Hola amigos.
En esta oportunidad es un placer compartir con ustedes la transcripción de un memorable discurso del Padre de la Neurociencia, Santiago Ramón y Cajal, donde ofrece con claridad su legado de la Neuroplasticidad como herramienta para esculpir y modelar nuestro propio cerebro.
Su sencillez y anhelo de trascendencia se revelan en este discurso memorable de 1897, asombrosamente vigente.
Además, resulta conmovedor el reconocimiento de aspectos del quehacer científico con el que todo investigador experimental puede sentirse identificado.
Además, resulta conmovedor el reconocimiento de aspectos del quehacer científico con el que todo investigador experimental puede sentirse identificado.

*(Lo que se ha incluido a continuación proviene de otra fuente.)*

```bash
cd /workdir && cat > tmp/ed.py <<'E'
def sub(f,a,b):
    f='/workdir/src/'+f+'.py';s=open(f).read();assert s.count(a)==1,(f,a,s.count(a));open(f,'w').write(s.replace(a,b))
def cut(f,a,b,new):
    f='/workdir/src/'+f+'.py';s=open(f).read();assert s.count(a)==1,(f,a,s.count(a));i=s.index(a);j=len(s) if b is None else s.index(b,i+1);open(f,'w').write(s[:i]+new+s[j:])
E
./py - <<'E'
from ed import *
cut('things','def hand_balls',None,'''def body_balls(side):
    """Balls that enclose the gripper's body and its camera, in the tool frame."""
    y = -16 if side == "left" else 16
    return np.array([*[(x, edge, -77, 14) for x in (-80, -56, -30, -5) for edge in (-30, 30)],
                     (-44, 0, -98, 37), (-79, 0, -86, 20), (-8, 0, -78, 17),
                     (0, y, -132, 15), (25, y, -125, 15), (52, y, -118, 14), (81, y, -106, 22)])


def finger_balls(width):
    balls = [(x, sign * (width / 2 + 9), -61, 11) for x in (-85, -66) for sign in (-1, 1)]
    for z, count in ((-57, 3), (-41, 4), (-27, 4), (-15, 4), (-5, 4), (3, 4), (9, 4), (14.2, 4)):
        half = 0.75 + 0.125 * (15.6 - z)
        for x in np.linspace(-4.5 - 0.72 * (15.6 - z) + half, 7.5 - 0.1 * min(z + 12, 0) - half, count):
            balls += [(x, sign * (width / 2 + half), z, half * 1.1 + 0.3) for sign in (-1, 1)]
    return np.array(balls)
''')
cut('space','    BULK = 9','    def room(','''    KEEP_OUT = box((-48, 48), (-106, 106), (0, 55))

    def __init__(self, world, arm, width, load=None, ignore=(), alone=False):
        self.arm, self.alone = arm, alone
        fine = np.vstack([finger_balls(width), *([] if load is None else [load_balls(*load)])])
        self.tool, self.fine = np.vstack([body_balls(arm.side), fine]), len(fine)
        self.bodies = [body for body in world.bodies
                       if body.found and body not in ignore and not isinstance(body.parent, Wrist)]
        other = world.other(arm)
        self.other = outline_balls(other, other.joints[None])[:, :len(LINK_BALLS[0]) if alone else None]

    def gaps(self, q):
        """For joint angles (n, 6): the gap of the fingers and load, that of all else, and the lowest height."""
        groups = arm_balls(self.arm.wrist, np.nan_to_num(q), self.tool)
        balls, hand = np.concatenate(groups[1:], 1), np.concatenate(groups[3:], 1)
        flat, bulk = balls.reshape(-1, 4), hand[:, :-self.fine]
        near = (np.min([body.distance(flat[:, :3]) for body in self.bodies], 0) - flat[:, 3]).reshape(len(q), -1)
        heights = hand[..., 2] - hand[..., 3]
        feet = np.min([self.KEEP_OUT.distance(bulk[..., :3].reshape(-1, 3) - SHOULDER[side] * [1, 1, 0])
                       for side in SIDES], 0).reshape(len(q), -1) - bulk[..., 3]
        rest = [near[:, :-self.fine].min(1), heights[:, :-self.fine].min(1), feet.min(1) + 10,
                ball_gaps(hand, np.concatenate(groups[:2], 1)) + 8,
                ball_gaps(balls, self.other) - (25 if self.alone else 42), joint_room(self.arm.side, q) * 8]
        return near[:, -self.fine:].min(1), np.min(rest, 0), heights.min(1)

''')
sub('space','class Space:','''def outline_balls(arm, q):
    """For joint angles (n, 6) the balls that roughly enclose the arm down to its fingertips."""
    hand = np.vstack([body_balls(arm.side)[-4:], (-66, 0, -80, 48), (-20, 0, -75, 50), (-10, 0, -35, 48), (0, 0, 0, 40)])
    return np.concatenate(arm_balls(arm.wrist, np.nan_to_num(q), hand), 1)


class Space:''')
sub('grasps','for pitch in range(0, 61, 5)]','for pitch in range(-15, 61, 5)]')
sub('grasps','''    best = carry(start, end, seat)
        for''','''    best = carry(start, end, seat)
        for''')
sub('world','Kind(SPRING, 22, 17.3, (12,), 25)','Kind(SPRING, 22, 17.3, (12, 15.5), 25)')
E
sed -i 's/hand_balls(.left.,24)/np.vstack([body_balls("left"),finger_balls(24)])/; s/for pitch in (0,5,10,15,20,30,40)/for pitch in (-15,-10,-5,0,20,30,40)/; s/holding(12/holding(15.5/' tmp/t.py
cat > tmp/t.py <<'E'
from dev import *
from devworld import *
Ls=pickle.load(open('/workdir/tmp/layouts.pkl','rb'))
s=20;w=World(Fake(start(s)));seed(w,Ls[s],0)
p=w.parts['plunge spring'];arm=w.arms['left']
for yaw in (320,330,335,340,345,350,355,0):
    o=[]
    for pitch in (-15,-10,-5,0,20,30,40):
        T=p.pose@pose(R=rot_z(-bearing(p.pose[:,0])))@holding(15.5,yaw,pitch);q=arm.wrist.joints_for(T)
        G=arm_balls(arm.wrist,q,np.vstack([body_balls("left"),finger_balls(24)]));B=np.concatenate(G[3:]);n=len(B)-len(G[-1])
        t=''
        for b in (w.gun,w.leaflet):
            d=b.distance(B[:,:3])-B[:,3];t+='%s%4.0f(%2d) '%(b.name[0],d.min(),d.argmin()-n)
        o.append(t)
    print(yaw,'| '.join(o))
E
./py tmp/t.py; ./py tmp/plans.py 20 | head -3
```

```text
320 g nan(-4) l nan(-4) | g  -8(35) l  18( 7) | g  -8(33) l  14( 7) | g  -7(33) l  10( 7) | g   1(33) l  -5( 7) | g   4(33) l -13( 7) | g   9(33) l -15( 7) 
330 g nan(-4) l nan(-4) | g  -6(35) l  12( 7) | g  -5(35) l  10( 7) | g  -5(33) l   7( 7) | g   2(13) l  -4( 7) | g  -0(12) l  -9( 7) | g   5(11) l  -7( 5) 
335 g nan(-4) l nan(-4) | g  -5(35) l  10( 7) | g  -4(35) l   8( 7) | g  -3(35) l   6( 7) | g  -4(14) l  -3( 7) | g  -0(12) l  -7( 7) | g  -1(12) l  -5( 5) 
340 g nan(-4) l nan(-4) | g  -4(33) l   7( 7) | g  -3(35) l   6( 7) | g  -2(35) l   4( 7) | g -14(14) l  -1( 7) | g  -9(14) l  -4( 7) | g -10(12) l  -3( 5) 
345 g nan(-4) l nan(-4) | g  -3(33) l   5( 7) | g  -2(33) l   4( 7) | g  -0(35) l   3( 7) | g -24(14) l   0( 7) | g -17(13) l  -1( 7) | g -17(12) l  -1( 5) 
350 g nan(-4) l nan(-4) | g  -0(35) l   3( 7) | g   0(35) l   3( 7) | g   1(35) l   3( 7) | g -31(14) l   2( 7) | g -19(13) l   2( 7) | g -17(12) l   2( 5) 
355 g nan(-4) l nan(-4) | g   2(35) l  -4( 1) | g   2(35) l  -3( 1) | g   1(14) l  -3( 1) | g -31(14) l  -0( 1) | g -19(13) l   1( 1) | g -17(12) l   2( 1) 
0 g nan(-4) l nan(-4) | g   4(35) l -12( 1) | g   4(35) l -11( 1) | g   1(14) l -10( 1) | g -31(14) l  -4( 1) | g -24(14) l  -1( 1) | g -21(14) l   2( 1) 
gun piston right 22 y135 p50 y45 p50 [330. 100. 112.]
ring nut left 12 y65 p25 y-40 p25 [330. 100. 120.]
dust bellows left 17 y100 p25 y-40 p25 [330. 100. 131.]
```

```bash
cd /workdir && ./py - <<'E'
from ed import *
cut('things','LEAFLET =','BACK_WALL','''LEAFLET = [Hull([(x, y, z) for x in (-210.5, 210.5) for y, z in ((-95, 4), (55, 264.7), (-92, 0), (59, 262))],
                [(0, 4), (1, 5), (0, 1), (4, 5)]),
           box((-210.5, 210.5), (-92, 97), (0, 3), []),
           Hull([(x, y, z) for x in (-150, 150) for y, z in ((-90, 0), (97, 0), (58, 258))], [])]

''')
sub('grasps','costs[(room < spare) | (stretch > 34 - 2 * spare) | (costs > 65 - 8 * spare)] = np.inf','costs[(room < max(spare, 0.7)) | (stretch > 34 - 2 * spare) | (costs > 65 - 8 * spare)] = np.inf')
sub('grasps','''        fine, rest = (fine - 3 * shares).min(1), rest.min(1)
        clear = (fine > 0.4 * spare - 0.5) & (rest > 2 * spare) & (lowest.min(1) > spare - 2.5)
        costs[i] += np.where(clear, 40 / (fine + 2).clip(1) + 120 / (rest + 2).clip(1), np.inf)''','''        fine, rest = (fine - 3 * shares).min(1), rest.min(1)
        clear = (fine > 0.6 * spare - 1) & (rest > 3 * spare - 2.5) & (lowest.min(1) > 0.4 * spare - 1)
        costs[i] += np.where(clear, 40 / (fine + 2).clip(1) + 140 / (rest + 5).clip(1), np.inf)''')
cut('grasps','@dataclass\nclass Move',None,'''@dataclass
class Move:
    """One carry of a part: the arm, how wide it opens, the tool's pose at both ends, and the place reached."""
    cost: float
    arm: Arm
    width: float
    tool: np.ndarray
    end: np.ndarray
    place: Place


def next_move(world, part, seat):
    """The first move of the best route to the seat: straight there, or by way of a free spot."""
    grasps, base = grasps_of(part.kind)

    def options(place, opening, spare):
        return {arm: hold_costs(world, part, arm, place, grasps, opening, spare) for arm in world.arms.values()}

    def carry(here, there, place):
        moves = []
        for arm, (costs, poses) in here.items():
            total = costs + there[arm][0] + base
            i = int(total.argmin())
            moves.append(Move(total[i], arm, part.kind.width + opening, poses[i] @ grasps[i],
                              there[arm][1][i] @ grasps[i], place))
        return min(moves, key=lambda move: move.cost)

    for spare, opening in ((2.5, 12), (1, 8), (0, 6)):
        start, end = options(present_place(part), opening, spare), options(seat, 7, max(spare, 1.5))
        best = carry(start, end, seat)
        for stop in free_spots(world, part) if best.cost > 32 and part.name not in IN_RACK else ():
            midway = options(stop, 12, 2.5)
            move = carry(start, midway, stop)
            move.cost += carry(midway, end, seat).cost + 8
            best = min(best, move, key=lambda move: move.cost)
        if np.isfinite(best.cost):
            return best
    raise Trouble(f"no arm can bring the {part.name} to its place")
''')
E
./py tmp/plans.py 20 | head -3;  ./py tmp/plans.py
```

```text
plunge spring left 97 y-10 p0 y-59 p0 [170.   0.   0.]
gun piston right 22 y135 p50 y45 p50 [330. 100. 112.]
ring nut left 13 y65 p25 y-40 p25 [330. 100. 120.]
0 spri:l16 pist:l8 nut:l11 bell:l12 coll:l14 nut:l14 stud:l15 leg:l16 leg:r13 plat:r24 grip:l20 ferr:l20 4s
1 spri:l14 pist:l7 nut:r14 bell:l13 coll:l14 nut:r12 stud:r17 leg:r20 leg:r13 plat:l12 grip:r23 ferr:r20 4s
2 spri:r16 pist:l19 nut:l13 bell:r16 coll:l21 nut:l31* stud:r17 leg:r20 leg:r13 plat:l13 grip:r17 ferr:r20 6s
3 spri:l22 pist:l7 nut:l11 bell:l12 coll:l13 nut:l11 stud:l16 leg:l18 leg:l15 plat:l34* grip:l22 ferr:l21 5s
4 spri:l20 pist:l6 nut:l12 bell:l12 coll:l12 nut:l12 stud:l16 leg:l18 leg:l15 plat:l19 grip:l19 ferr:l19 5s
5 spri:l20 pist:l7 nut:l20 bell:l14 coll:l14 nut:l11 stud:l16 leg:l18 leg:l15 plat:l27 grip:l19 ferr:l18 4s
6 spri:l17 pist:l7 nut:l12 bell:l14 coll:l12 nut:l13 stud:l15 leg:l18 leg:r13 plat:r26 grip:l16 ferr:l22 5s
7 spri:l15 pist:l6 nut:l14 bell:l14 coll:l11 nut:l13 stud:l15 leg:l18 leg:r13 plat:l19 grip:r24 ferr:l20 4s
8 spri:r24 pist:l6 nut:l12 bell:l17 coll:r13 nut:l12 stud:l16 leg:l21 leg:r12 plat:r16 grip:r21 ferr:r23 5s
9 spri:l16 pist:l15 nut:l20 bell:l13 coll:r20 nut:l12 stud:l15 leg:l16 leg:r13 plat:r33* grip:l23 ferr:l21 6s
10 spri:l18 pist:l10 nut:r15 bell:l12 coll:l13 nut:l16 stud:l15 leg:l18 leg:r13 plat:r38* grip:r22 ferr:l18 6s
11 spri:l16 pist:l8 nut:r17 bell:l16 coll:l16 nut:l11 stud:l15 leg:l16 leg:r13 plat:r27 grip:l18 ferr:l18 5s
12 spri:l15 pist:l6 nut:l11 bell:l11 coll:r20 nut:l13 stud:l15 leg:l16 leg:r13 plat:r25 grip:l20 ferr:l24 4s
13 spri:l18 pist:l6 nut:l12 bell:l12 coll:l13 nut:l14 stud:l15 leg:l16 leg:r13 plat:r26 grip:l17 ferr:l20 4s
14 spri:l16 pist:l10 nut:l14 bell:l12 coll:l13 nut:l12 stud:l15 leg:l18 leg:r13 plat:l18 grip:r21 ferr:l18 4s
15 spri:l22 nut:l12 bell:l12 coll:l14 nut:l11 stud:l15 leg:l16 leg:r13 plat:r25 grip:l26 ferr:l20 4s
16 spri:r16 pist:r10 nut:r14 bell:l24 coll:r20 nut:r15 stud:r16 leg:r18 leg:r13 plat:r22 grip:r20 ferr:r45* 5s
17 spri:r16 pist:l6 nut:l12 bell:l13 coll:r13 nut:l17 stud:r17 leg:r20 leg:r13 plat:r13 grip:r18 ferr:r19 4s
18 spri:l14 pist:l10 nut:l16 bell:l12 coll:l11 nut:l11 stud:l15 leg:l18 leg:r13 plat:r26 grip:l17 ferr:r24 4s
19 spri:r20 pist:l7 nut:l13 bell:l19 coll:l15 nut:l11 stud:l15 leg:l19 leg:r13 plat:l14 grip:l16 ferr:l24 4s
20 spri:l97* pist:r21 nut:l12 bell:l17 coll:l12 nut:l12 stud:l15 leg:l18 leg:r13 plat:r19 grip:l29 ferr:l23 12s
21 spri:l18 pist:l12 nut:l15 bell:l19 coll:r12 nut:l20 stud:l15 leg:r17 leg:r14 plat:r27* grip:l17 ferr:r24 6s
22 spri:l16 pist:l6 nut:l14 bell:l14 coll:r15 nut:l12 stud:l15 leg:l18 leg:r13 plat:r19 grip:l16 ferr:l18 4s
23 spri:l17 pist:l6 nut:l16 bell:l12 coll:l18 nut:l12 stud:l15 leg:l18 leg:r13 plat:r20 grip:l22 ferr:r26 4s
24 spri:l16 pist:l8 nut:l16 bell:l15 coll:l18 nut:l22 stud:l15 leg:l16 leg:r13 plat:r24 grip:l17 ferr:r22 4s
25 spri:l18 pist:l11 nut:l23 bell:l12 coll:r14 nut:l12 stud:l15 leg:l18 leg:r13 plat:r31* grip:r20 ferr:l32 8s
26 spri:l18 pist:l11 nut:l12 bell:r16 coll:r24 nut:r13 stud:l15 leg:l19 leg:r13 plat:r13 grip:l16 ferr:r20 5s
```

Si pueden, consigan el texto completo "Reglas y consejos sobre investigación científica" disponible en la Web.
Que lo disfruten.
“Reglas y consejos sobre investigación científica”
según Santiago Ramón y Cajal
Prólogo de la segunda edición, costeada por la
generosidad del doctor Lluria, y publicada en 1898
El texto que sigue es una
reproducción, con numerosos retoques y desarrollos, del discurso ofrecido por
Santiago Ramón y Cajal con motivo de su ingreso en la Academia de Ciencias
Exactas, Físicas y Naturales, y se encuentra registrado en Actas de la sesión
del 5 de diciembre de 1897:
“Como otras muchas oraciones
académicas harto más merecedoras de publicidad, este discurso hubiera quedado
olvidado en los anaqueles de las bibliotecas oficiales si un querido amigo
nuestro, el doctor Lluria, no hubiera tenido la generosidad de reimprimirlo a
su costa, a fin de regalarlo a los estudiantes y a los aficionados a las tareas
de laboratorio.
Cree el doctor Lluria (y Dios le
pague tan hermosas ilusiones) que los consejos y advertencias contenidos en
dicho trabajo, pueden ser, como emanados de un apasionamiento de la
investigación, de algún provecho para promover el amor y entusiasmo de la
juventud estudiosa hacia las empresas del laboratorio.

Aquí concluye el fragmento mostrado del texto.